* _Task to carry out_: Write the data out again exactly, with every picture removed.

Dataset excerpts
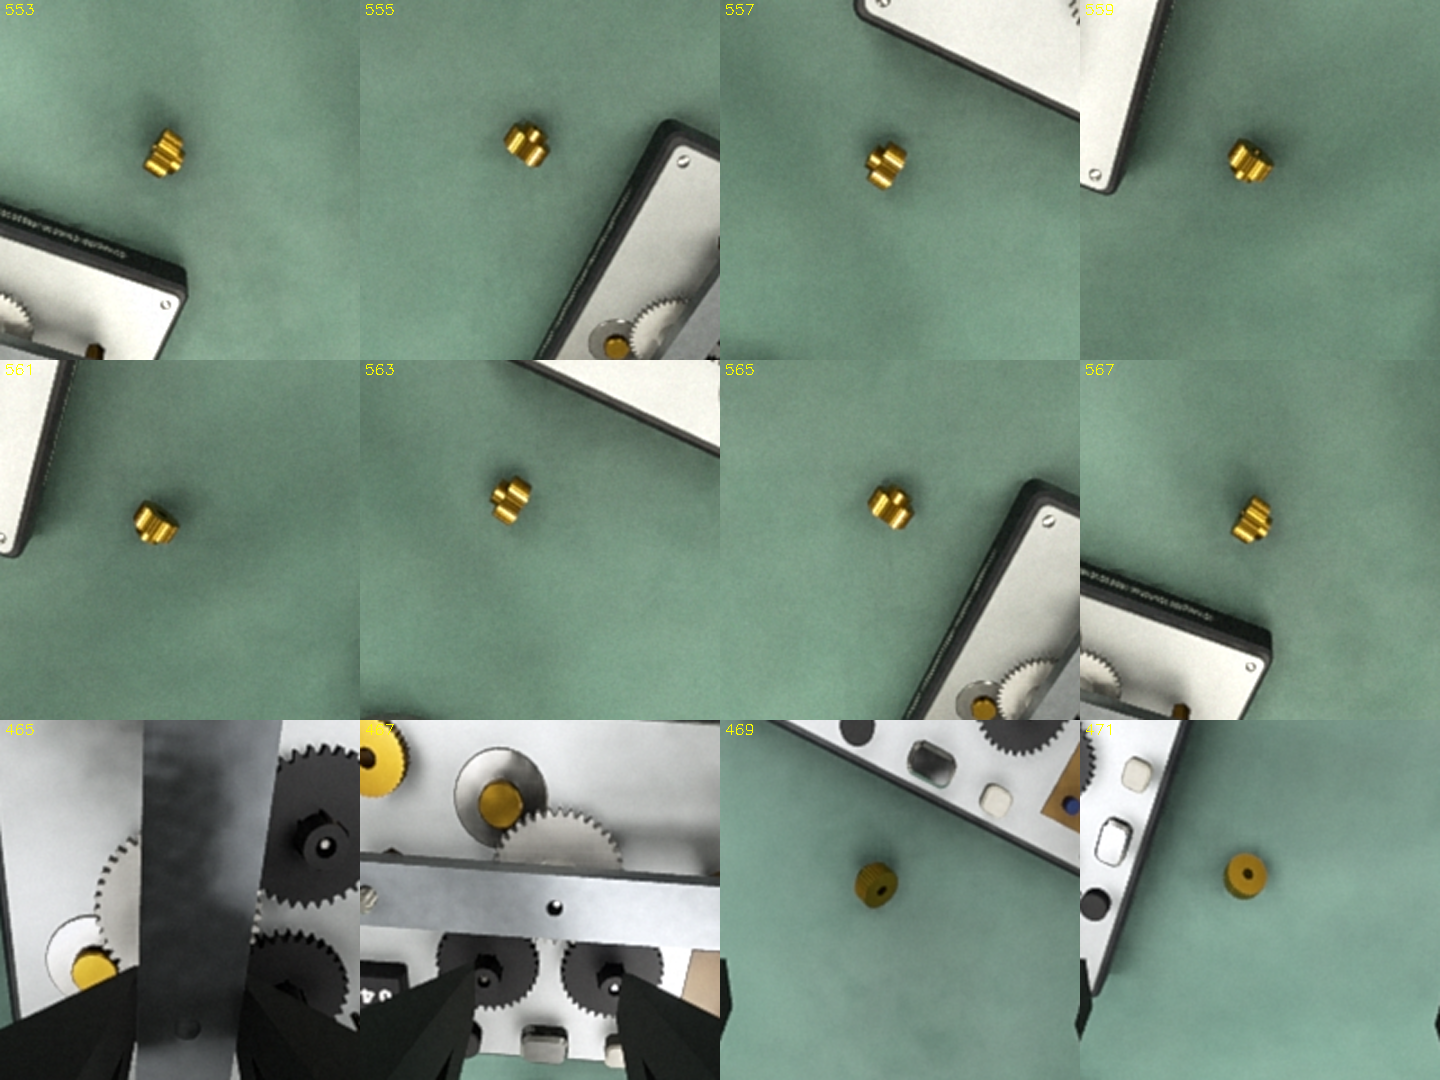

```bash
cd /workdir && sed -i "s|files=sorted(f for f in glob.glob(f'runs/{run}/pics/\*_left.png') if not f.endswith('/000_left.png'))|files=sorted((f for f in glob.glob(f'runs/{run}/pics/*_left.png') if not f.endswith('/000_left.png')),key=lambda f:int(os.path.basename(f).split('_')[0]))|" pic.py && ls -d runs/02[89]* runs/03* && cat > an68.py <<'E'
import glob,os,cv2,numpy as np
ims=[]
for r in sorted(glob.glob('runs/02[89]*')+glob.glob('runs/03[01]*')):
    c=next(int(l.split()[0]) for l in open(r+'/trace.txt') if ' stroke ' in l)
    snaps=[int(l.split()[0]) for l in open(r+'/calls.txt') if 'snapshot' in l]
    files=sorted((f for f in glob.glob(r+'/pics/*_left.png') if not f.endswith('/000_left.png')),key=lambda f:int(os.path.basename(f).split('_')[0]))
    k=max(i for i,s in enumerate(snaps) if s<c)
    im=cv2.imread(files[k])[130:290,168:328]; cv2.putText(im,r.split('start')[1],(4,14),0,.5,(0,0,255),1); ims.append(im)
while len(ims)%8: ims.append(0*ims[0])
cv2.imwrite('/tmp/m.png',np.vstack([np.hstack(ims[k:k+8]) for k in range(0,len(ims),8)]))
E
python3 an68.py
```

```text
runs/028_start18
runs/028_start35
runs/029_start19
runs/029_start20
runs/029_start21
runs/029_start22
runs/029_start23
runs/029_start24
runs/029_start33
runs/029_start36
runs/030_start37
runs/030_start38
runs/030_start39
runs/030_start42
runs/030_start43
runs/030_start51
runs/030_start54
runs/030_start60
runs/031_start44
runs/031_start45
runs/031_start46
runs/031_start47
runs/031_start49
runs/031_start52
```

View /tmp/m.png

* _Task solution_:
```bash
cd /workdir && sed -i "s|files=sorted(f for f in glob.glob(f'runs/{run}/pics/\*_left.png') if not f.endswith('/000_left.png'))|files=sorted((f for f in glob.glob(f'runs/{run}/pics/*_left.png') if not f.endswith('/000_left.png')),key=lambda f:int(os.path.basename(f).split('_')[0]))|" pic.py && ls -d runs/02[89]* runs/03* && cat > an68.py <<'E'
import glob,os,cv2,numpy as np
ims=[]
for r in sorted(glob.glob('runs/02[89]*')+glob.glob('runs/03[01]*')):
    c=next(int(l.split()[0]) for l in open(r+'/trace.txt') if ' stroke ' in l)
    snaps=[int(l.split()[0]) for l in open(r+'/calls.txt') if 'snapshot' in l]
    files=sorted((f for f in glob.glob(r+'/pics/*_left.png') if not f.endswith('/000_left.png')),key=lambda f:int(os.path.basename(f).split('_')[0]))
    k=max(i for i,s in enumerate(snaps) if s<c)
    im=cv2.imread(files[k])[130:290,168:328]; cv2.putText(im,r.split('start')[1],(4,14),0,.5,(0,0,255),1); ims.append(im)
while len(ims)%8: ims.append(0*ims[0])
cv2.imwrite('/tmp/m.png',np.vstack([np.hstack(ims[k:k+8]) for k in range(0,len(ims),8)]))
E
python3 an68.py
```

```text
runs/028_start18
runs/028_start35
runs/029_start19
runs/029_start20
runs/029_start21
runs/029_start22
runs/029_start23
runs/029_start24
runs/029_start33
runs/029_start36
runs/030_start37
runs/030_start38
runs/030_start39
runs/030_start42
runs/030_start43
runs/030_start51
runs/030_start54
runs/030_start60
runs/031_start44
runs/031_start45
runs/031_start46
runs/031_start47
runs/031_start49
runs/031_start52
```

View /tmp/m.png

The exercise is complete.